The 1.6 million job candidates needed is over four times the estimated 360,000 English-speaking college graduates that the Philippines produces each year, thus implying that call center operators may have to tap the country’s large pool of unemployed or underemployed young professionals, according to Herrera. And the 1.6 million applicants needed for the additional call center jobs do not include the candidates required to fill up existing seats that may be rendered vacant this year as a result of attrition considering that at least 20 percent of call center agents leave within 12 months from hiring date, due to a variety of factors, including night work exhaustion, with a significant number of them moving out of the industry altogether (and not just transferring to another call center operator), the AIG study mentioned.

US-based Cyber City Teleservices Ltd. has been unable to fully operate its call center in Davao City, due to lack of qualified agents, despite aggressive recruitment drives throughout Mindanao that attracted thousands of applicants.

According to the Business Processing Association of the Philippines, at the end of 2005, Philippine customer care call centers alone had 77,000 seats, mostly operating 24 hours a day, seven days a week, and employing 112,000 workers, according to the Business Processing Association of the Philippines.

One of the top executives of Convergys tells me that call center operators no longer aspire to lure applicants from the top schools which include UP, Ateneo, DLSU and UAP, whose graduates no longer want to be call center agents because they finally realized that it is dead-end job. Thus, the operators are forced to go to the second-tier schools such as UST, UE, and FEU, to name a few, where there are also equally qualified graduates.

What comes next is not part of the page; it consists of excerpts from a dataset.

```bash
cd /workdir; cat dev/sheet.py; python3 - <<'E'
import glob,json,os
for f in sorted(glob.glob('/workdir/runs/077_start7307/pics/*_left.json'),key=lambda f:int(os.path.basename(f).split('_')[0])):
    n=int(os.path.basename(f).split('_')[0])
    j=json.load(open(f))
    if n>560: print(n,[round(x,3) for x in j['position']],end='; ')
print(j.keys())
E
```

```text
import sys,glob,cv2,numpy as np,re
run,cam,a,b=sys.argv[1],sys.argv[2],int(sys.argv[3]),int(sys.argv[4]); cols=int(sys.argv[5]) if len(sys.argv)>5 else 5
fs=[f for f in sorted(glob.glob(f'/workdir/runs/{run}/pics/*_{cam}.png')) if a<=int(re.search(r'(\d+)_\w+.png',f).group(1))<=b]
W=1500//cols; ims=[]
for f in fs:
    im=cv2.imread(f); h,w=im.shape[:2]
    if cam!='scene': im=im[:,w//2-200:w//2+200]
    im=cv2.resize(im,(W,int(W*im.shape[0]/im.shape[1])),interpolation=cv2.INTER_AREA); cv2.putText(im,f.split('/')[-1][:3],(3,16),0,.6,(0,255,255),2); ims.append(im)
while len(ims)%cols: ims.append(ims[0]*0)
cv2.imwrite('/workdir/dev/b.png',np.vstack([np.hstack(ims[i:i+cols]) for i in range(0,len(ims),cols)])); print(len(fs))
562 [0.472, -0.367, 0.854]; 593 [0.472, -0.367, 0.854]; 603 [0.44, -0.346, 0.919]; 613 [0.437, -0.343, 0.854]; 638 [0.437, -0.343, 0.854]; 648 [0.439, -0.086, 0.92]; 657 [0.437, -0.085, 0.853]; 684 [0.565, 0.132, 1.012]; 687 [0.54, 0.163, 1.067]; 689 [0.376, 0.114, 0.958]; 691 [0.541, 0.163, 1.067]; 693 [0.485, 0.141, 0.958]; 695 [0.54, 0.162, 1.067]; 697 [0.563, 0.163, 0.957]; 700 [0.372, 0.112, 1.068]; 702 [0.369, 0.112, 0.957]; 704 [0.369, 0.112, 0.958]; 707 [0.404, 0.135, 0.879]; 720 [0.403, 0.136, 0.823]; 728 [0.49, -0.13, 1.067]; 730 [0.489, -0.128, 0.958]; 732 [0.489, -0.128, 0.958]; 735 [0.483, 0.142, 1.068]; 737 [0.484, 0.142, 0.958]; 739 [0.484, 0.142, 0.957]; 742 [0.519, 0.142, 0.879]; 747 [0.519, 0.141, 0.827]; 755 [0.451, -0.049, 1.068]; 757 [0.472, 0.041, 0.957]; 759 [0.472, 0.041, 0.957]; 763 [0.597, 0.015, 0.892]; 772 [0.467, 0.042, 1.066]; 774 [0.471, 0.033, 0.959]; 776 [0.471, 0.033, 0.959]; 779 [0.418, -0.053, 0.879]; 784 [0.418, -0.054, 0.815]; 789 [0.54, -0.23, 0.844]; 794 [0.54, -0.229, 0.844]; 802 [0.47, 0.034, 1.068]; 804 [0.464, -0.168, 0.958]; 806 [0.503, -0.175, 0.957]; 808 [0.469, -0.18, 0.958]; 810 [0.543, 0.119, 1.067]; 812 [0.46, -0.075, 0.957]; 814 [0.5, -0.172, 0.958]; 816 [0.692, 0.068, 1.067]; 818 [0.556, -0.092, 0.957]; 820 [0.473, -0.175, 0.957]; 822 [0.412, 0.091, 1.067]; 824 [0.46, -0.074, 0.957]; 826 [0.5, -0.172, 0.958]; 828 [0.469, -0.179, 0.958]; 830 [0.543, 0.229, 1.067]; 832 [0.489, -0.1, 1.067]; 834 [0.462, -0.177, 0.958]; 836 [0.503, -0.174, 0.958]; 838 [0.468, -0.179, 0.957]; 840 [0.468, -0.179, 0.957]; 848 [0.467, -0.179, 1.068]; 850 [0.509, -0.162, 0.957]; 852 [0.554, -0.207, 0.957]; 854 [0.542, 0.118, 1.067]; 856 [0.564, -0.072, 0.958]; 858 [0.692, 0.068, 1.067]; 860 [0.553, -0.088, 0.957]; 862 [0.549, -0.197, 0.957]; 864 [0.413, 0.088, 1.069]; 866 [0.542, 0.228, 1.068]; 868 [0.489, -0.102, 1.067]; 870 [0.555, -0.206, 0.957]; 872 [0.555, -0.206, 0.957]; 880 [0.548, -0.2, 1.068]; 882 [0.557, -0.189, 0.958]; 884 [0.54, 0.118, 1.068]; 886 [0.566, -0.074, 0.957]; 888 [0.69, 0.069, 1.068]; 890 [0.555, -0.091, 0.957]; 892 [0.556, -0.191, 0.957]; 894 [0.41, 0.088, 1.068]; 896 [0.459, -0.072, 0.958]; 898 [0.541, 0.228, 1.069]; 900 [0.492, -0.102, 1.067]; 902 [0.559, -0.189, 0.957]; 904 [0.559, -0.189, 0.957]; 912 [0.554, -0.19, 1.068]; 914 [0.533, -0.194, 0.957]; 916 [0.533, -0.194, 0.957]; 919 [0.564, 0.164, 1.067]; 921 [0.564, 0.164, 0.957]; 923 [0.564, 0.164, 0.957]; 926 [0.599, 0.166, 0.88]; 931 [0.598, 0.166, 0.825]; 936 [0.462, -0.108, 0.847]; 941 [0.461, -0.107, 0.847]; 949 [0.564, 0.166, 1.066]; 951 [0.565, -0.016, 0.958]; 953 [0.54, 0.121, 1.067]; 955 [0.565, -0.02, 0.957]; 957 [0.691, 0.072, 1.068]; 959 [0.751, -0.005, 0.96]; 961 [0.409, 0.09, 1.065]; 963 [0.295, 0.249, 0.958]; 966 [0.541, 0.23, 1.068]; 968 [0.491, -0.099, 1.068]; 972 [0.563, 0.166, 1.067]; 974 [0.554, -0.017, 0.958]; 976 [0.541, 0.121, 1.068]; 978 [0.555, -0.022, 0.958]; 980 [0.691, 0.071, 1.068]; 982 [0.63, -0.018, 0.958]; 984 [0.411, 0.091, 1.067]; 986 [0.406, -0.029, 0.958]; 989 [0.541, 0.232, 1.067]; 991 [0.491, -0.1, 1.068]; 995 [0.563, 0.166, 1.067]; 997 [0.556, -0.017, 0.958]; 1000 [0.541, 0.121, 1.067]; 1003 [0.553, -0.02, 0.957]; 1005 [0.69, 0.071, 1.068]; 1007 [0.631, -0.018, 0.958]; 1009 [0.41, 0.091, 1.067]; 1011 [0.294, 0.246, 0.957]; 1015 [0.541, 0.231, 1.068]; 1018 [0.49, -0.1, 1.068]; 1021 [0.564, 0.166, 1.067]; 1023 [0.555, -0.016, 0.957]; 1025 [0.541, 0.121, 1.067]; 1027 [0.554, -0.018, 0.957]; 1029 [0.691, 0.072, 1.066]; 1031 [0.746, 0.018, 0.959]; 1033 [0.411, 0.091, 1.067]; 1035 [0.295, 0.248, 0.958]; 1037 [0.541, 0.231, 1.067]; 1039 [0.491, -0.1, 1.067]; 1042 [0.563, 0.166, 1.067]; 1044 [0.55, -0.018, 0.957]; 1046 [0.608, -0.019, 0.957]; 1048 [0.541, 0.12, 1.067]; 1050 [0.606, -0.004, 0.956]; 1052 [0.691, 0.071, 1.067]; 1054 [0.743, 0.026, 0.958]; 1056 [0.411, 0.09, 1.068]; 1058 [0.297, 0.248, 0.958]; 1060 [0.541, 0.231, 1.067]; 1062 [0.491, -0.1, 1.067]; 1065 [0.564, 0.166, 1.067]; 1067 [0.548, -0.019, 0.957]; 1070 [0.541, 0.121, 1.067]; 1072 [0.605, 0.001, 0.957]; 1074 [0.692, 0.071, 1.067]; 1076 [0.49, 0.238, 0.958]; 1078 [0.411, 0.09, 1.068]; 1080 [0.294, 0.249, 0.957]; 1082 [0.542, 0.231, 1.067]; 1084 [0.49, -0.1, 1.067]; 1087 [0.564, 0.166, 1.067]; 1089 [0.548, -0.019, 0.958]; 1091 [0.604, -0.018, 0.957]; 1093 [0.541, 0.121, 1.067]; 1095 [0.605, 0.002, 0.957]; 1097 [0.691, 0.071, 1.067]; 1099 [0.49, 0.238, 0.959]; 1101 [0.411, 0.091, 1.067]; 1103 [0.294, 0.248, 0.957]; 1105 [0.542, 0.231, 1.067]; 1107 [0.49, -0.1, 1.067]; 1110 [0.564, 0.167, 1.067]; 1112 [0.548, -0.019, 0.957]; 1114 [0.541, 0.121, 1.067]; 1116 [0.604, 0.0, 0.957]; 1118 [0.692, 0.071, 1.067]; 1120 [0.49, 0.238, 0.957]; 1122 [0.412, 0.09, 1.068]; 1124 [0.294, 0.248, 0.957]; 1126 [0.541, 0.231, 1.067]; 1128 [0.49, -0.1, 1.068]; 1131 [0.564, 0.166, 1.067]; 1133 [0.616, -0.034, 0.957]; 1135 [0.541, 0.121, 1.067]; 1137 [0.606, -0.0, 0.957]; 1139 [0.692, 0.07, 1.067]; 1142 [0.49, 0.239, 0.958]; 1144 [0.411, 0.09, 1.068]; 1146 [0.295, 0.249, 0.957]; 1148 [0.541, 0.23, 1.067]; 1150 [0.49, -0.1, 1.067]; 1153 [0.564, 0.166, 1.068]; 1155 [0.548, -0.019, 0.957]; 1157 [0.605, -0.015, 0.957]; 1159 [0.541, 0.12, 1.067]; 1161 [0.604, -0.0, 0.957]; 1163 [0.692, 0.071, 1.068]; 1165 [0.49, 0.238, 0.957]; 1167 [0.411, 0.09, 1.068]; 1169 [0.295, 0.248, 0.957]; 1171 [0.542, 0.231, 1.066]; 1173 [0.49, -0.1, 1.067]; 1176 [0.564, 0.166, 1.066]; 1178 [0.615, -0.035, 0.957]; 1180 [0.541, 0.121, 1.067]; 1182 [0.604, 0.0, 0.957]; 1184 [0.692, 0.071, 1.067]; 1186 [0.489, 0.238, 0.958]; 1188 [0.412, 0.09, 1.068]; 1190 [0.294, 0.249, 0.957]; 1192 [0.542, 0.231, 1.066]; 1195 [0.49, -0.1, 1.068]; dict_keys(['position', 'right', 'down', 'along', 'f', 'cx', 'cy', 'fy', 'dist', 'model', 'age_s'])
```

The call center industry also has to compete with other employers offering higher pay such as those from the medical transcriptionist industry which also requires English-proficient agents.

It won’t be long before other countries catch up on our waning English proficiency so unless the government does something fast and reinstates English as the medium of instruction in all levels, the Philippines may lose a chance of a lifetime.
Employees speak out
If plans push through, then a group of concerned rank-and-file employees at the Development Bank of the Philippines should be filing a case against DBP chairman Vitaliano Nanagas sometime next week with the Ombudsman for violation of the anti-graft and corrupt practices act.

The group has in its possession incriminating audit documents and reports concerning alleged personal expenses by Nanagas being charged to the government financial institution.

Included in the Jan. to Dec. 2004 report are the purchase of three computers for the use of the Office of the Chairman without the corresponding memorandum receipt totalling around P100,000. Also included in a liquidation report by Nanagas are several purchases from Duty Free Philippines as "pasalubong" and gifts to certain individuals who I’m sure will not admit receiving the gifts from him, if indeed they received them.